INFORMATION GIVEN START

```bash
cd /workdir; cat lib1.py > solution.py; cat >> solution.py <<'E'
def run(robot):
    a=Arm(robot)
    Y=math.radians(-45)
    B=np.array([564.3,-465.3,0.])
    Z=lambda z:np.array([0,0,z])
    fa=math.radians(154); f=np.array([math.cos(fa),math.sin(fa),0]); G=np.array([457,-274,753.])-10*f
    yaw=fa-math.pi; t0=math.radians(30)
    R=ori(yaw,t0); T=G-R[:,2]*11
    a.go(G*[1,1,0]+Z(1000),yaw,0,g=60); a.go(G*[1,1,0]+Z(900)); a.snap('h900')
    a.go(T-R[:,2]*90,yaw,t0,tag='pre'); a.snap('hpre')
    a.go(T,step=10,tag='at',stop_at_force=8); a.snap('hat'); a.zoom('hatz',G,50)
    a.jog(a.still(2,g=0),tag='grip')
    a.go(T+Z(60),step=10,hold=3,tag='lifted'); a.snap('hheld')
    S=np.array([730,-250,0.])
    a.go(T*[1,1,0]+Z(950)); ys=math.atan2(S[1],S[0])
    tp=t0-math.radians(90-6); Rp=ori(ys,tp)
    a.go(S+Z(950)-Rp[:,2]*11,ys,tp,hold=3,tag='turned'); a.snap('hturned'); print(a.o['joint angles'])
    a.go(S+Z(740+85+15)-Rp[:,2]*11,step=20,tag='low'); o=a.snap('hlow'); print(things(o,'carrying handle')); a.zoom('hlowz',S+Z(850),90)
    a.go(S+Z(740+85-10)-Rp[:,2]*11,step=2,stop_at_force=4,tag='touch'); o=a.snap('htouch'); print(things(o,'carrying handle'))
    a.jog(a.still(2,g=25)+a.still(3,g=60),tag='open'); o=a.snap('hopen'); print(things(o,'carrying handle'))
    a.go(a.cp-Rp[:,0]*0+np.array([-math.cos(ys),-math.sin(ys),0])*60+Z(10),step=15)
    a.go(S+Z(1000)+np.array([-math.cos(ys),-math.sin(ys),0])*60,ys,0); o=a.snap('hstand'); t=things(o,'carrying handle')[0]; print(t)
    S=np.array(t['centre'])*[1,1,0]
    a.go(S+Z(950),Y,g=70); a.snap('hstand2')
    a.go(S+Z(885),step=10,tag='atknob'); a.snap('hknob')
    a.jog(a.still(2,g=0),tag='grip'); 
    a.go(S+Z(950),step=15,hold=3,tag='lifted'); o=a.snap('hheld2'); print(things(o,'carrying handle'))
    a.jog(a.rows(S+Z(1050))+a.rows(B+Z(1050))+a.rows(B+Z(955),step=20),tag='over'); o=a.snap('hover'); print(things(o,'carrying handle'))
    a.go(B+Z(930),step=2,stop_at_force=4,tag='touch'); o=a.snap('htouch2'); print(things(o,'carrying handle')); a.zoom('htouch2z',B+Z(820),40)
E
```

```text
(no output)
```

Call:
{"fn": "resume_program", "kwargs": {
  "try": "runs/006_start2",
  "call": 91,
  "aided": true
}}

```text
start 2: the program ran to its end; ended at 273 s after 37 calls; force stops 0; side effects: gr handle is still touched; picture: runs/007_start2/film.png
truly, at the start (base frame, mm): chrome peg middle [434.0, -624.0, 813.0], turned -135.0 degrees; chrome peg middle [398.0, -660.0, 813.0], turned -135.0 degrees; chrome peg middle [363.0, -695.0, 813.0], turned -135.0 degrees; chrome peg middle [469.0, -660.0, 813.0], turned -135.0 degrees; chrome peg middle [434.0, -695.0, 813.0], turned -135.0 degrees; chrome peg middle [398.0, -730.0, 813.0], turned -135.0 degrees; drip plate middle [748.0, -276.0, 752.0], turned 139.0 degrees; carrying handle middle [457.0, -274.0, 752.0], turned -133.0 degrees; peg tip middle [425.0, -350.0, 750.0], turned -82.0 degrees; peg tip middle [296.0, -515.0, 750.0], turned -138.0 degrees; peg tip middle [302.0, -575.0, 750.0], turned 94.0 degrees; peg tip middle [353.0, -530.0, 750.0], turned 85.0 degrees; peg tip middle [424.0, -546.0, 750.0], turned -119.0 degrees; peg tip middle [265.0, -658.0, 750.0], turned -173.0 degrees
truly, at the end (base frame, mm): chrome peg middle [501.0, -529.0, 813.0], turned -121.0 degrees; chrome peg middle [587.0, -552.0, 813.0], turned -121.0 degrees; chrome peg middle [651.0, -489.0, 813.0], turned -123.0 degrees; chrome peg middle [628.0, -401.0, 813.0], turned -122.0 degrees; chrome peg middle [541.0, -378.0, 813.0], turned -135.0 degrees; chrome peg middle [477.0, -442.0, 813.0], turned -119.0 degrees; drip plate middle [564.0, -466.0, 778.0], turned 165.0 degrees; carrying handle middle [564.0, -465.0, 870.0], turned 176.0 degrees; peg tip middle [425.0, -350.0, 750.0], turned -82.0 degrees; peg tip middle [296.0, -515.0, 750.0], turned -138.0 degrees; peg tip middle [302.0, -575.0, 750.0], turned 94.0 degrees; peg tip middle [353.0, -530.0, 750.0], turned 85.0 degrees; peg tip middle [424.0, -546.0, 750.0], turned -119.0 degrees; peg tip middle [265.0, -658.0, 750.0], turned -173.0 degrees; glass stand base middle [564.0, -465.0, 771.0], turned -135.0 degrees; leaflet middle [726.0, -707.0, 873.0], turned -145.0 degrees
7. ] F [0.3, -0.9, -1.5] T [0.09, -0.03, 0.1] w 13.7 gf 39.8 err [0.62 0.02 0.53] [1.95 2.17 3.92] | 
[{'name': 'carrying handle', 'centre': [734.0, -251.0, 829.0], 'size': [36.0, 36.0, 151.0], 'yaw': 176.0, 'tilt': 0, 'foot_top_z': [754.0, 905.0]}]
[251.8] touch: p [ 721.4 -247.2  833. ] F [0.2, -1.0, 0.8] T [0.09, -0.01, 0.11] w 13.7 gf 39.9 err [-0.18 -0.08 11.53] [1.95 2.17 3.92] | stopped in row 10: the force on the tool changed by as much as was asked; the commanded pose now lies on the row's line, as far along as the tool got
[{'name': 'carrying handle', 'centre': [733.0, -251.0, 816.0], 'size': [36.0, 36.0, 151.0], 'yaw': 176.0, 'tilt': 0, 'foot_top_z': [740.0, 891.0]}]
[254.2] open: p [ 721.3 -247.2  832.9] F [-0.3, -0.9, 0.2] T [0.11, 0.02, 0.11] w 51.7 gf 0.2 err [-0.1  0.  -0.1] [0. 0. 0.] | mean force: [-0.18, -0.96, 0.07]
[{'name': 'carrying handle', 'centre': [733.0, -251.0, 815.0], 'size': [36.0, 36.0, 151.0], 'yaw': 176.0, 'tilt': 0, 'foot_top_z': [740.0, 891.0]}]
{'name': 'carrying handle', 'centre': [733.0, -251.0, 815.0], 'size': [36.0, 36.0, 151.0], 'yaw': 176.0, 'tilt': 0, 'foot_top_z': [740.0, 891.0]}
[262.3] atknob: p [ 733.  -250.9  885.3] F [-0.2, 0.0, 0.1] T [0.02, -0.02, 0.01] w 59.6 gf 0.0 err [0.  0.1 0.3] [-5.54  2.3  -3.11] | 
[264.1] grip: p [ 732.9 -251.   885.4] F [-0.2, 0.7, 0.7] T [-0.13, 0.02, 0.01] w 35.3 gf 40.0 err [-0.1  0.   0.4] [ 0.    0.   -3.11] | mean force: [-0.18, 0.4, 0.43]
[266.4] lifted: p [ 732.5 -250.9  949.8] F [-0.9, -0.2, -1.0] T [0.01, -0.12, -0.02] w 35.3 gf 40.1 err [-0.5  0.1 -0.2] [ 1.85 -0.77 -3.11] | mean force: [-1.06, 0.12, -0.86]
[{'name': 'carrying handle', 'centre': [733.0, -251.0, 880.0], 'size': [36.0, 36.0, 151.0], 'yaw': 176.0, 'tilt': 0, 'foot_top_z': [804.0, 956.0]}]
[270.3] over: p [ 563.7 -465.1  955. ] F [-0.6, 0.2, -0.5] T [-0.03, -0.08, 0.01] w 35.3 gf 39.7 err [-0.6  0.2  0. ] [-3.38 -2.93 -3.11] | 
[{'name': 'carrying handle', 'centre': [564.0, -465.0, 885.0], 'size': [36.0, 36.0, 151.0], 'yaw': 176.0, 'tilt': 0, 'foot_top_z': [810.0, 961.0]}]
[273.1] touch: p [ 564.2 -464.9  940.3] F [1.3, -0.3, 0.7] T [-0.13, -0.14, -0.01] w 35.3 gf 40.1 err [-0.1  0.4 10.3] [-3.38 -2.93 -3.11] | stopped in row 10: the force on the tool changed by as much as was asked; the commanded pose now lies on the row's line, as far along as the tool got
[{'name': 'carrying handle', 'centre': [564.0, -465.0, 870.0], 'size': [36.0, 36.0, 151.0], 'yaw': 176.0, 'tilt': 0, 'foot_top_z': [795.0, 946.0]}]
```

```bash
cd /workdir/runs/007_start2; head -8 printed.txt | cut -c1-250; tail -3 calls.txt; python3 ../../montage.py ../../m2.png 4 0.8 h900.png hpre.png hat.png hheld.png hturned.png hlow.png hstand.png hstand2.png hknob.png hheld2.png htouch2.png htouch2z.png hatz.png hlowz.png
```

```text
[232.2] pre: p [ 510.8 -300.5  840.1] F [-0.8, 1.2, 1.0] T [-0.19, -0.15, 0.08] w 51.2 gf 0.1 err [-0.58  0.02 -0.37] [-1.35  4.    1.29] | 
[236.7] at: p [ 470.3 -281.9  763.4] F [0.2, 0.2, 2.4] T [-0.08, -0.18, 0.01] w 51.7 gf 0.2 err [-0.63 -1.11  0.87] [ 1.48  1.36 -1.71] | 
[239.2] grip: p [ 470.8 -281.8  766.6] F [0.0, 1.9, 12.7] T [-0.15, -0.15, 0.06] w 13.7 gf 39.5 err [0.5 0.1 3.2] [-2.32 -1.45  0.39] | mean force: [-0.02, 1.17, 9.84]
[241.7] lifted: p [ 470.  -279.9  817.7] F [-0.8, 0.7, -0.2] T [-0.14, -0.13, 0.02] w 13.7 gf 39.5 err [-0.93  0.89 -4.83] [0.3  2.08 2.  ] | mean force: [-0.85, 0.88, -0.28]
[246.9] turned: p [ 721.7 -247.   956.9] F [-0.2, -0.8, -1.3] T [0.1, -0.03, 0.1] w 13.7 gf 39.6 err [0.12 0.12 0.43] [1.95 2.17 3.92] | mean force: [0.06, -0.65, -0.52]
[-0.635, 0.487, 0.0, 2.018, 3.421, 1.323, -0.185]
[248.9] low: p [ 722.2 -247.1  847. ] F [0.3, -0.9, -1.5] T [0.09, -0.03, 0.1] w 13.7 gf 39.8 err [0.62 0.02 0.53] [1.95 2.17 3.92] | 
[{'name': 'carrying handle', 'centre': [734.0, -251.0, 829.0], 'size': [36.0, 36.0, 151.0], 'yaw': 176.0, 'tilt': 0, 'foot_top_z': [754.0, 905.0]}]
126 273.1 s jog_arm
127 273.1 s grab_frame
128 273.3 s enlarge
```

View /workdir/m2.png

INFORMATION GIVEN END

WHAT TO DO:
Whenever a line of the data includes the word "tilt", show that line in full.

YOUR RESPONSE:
[{'name': 'carrying handle', 'centre': [734.0, -251.0, 829.0], 'size': [36.0, 36.0, 151.0], 'yaw': 176.0, 'tilt': 0, 'foot_top_z': [754.0, 905.0]}]
[{'name': 'carrying handle', 'centre': [733.0, -251.0, 816.0], 'size': [36.0, 36.0, 151.0], 'yaw': 176.0, 'tilt': 0, 'foot_top_z': [740.0, 891.0]}]
[{'name': 'carrying handle', 'centre': [733.0, -251.0, 815.0], 'size': [36.0, 36.0, 151.0], 'yaw': 176.0, 'tilt': 0, 'foot_top_z': [740.0, 891.0]}]
{'name': 'carrying handle', 'centre': [733.0, -251.0, 815.0], 'size': [36.0, 36.0, 151.0], 'yaw': 176.0, 'tilt': 0, 'foot_top_z': [740.0, 891.0]}
[{'name': 'carrying handle', 'centre': [733.0, -251.0, 880.0], 'size': [36.0, 36.0, 151.0], 'yaw': 176.0, 'tilt': 0, 'foot_top_z': [804.0, 956.0]}]
[{'name': 'carrying handle', 'centre': [564.0, -465.0, 885.0], 'size': [36.0, 36.0, 151.0], 'yaw': 176.0, 'tilt': 0, 'foot_top_z': [810.0, 961.0]}]
[{'name': 'carrying handle', 'centre': [564.0, -465.0, 870.0], 'size': [36.0, 36.0, 151.0], 'yaw': 176.0, 'tilt': 0, 'foot_top_z': [795.0, 946.0]}]
[{'name': 'carrying handle', 'centre': [734.0, -251.0, 829.0], 'size': [36.0, 36.0, 151.0], 'yaw': 176.0, 'tilt': 0, 'foot_top_z': [754.0, 905.0]}]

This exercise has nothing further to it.